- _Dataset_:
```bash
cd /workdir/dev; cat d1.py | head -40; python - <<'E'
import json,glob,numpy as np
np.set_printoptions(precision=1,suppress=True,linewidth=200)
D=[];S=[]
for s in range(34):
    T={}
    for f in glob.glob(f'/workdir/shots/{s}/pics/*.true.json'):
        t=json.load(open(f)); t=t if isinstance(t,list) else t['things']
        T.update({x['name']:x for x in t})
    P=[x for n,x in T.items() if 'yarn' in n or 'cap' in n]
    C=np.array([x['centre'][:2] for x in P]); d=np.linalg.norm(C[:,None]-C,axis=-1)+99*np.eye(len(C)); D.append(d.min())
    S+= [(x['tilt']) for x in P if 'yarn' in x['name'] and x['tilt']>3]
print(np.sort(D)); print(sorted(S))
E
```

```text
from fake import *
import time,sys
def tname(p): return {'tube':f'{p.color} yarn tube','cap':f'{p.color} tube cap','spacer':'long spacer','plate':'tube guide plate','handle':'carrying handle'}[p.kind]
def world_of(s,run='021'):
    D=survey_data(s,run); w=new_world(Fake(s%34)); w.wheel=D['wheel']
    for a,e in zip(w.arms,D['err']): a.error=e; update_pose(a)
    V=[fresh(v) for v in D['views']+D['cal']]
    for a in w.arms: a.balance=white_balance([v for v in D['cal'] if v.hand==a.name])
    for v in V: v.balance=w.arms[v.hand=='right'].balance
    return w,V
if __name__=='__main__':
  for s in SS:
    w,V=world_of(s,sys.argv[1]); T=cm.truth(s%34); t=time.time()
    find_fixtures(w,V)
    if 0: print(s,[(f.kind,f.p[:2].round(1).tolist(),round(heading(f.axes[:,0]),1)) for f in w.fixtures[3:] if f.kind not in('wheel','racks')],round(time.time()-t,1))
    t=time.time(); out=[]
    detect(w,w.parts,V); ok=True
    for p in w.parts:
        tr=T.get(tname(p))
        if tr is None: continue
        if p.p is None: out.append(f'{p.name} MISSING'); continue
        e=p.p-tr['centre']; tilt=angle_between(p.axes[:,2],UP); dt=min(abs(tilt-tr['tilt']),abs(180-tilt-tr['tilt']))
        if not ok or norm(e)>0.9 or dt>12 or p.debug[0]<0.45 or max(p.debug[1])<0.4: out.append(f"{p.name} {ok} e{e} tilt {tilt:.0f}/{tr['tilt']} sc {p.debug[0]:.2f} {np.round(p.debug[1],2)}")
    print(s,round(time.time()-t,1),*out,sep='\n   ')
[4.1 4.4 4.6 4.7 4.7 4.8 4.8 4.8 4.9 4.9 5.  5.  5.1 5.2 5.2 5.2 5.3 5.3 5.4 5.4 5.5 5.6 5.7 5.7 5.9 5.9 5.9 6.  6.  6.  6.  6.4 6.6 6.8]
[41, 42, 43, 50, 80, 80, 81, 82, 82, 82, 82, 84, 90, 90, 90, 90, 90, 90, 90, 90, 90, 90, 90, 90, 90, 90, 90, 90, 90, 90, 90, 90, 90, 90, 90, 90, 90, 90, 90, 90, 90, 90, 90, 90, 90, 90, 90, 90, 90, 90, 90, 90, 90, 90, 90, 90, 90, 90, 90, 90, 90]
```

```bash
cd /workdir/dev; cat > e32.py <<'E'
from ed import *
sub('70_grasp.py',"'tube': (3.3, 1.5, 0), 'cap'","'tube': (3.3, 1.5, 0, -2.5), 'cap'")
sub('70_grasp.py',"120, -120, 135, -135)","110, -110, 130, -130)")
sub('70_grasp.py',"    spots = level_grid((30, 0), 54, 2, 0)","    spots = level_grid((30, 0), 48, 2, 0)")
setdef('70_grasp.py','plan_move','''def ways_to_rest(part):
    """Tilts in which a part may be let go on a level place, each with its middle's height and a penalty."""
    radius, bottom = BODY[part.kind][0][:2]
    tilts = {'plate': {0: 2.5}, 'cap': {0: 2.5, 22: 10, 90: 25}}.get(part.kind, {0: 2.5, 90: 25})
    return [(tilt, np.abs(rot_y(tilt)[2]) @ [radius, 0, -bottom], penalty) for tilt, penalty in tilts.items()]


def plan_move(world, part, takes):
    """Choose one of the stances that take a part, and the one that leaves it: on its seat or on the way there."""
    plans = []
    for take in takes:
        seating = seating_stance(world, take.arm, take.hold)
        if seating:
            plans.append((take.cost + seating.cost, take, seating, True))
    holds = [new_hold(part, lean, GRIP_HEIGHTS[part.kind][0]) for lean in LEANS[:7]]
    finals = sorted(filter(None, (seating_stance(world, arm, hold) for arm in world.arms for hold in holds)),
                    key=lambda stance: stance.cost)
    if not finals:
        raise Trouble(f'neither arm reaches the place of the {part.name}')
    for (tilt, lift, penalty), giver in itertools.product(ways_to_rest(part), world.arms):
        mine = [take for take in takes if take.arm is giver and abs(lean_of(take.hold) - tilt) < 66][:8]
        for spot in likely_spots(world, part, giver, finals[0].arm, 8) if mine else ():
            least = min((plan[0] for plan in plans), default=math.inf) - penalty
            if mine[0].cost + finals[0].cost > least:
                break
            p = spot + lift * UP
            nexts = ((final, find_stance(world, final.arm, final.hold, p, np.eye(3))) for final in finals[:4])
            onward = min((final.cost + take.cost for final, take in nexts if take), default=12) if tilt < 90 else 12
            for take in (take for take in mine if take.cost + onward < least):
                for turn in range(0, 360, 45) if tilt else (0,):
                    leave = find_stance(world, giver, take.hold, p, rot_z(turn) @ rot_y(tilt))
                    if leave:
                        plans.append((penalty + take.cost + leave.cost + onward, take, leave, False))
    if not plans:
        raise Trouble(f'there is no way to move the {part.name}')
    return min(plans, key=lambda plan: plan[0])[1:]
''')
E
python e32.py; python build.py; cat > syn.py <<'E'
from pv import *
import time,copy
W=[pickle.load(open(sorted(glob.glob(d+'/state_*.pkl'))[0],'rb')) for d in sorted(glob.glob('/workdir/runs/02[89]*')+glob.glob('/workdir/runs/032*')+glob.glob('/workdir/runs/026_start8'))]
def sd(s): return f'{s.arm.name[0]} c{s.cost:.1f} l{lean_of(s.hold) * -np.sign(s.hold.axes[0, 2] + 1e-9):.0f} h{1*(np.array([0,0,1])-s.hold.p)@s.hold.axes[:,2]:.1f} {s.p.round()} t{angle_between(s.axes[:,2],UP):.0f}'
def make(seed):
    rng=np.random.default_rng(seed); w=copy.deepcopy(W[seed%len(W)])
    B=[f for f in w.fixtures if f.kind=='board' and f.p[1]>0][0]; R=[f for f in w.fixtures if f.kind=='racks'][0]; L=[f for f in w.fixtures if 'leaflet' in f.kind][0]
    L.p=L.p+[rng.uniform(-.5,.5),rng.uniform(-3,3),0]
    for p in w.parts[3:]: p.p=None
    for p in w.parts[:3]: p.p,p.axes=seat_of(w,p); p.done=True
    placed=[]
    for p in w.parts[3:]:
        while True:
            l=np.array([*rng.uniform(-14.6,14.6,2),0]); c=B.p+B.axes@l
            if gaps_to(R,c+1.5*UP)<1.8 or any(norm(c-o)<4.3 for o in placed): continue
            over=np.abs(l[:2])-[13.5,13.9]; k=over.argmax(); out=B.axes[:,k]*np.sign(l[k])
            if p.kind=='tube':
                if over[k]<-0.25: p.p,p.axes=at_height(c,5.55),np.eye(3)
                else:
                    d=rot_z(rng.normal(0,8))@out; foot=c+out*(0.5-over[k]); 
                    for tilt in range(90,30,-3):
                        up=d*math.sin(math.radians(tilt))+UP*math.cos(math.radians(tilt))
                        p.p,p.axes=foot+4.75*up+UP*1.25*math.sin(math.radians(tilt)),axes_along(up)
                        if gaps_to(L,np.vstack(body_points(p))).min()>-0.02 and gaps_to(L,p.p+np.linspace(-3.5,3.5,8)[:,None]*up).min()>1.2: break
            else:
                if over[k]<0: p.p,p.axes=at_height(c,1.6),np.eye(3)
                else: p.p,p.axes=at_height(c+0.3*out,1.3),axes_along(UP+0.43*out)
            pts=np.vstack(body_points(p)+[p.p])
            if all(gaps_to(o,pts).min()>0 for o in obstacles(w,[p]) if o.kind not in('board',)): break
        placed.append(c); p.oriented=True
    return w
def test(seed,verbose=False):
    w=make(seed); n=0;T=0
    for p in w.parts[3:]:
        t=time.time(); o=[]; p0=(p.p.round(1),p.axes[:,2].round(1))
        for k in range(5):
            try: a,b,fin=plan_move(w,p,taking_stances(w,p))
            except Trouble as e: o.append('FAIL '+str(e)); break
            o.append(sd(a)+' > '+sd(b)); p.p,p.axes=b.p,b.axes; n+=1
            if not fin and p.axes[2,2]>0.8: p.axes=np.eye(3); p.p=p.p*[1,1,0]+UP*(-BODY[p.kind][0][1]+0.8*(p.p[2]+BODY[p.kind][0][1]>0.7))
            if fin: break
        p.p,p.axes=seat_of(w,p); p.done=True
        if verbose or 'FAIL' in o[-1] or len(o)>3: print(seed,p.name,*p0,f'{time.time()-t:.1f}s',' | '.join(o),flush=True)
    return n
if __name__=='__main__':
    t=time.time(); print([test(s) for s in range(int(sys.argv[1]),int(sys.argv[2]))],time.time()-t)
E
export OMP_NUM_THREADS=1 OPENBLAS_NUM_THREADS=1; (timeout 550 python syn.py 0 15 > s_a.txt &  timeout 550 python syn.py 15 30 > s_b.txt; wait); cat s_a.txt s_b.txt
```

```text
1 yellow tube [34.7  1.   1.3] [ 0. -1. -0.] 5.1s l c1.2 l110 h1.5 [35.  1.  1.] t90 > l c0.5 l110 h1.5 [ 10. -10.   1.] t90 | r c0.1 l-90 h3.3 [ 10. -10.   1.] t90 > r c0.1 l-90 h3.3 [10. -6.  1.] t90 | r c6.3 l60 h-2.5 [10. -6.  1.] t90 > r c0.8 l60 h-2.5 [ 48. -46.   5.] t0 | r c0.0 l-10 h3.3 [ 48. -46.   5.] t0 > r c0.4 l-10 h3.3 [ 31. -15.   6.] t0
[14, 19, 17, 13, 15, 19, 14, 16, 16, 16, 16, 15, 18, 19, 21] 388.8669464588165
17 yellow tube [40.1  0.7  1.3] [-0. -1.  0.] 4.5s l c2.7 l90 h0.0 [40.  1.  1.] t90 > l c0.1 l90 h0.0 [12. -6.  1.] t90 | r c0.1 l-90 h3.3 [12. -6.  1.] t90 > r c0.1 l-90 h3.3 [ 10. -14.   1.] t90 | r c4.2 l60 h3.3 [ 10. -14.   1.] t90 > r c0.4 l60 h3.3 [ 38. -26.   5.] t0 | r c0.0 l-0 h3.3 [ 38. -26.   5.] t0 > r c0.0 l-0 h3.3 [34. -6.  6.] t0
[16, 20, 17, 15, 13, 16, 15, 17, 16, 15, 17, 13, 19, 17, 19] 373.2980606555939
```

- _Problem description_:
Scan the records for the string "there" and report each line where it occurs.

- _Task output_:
    """Choose one of the stances that take a part, and the one that leaves it: on its seat or on the way there."""
        raise Trouble(f'there is no way to move the {part.name}')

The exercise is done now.